View Single Post
  #8   Report Post  
Old March 8th 11, 12:35 AM posted to rec.radio.amateur.antenna
tom tom is offline
external usenet poster
 
First recorded activity by RadioBanter: May 2009
Posts: 660
Default Radio waves faster than light

On 3/7/2011 11:27 AM, Szczepan Bialek wrote:
Uzytkownik napisal w wiadomosci
...
On Mar 7, 8:17 am, "Szczepan wrote:
" Using such a pulse pattern makes the echo, which arrives back from the
moon 2.4 seconds later". From:http://www.rense.com/general79/haarp.htm

"During the experiment, which was carried out on Oct. 28 and 29, 2007, the
radar signals from HAARP were at 7.4075 MHz and 9.4075 MHz"

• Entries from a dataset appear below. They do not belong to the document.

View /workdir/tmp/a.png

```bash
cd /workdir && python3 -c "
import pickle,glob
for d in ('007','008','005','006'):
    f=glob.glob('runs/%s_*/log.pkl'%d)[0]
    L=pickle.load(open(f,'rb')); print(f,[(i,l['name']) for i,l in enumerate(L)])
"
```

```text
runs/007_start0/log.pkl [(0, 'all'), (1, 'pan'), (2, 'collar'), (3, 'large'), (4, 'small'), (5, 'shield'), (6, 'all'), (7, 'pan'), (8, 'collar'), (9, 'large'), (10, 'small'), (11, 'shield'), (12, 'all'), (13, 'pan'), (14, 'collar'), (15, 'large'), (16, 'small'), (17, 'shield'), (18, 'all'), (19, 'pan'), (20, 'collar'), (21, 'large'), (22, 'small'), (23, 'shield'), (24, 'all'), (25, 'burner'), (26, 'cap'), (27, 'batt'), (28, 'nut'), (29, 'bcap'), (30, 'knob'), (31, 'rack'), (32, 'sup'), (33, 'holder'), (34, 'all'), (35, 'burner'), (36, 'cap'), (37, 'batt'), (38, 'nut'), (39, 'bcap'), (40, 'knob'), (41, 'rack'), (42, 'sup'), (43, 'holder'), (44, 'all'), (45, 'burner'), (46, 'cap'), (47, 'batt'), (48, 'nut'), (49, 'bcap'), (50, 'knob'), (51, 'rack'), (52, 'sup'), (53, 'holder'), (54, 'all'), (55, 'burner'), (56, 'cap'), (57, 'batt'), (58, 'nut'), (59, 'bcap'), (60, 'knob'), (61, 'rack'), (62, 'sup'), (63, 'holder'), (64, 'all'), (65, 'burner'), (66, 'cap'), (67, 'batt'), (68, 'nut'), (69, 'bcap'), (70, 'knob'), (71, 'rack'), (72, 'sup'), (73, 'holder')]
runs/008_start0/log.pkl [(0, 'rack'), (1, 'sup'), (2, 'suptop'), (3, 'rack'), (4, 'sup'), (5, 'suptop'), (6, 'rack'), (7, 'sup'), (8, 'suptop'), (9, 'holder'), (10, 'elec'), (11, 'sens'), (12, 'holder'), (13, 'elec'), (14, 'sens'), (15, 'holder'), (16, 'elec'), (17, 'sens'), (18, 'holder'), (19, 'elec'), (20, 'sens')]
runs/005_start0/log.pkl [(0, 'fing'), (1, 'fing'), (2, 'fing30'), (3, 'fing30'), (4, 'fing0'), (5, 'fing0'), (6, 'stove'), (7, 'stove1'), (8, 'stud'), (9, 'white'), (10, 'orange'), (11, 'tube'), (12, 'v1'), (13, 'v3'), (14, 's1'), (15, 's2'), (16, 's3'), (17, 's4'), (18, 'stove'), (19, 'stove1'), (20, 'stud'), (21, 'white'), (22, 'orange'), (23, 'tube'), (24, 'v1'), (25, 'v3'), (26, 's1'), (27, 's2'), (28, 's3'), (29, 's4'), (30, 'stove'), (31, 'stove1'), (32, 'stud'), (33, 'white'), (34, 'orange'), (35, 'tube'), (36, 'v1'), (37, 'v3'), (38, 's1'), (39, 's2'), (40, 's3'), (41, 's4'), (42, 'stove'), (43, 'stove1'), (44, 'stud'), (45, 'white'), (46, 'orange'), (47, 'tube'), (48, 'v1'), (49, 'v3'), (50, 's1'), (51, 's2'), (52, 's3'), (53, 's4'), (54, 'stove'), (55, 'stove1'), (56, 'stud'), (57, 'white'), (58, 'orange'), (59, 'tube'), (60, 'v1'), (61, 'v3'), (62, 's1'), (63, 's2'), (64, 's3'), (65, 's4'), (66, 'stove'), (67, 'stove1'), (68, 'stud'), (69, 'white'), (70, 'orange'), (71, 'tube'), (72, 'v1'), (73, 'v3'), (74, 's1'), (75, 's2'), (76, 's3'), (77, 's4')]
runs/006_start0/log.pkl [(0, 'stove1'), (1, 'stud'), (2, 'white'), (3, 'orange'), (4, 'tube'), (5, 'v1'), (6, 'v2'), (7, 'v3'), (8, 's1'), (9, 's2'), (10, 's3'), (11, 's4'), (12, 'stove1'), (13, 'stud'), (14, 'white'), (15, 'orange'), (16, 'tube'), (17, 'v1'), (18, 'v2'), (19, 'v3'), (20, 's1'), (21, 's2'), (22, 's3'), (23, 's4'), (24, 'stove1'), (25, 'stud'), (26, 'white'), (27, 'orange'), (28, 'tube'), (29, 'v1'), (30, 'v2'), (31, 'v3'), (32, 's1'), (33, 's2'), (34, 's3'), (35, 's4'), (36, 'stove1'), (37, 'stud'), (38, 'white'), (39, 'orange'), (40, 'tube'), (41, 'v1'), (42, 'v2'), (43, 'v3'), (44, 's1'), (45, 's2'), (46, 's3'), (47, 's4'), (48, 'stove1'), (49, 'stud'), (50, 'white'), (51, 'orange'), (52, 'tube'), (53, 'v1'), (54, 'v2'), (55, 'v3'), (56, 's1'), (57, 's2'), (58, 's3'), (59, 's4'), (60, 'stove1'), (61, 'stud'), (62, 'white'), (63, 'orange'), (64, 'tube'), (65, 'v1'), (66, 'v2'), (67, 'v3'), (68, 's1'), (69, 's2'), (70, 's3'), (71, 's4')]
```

I do not know the distance to Moon on that days but for the mean distance
384 000 km the speed is:

384 000/2.4 = 320 000 km/s.


Should be 2x384 000/2.4 = 320 000 km/s.

Speed of light is 300 000.

But long waves travel quicker in glass. Would be the same in space?
S*


i'm glad you checked their calculation and found that obvious error...
i guess all the other radar calibrations in the world have to be
changed to account for the bialek speed effect... i wonder if that
would get you out of a radar gun speeding ticket?

Did you communications via Moon?
S*



I have, at another amateur's station, on 432 MHz. Surprisingly the
speed came out almost dead on 300m/microsecond. Used .wav file
recording of transmit and echo and a good sound file editor with
sub-millisecond resolution when zoomed.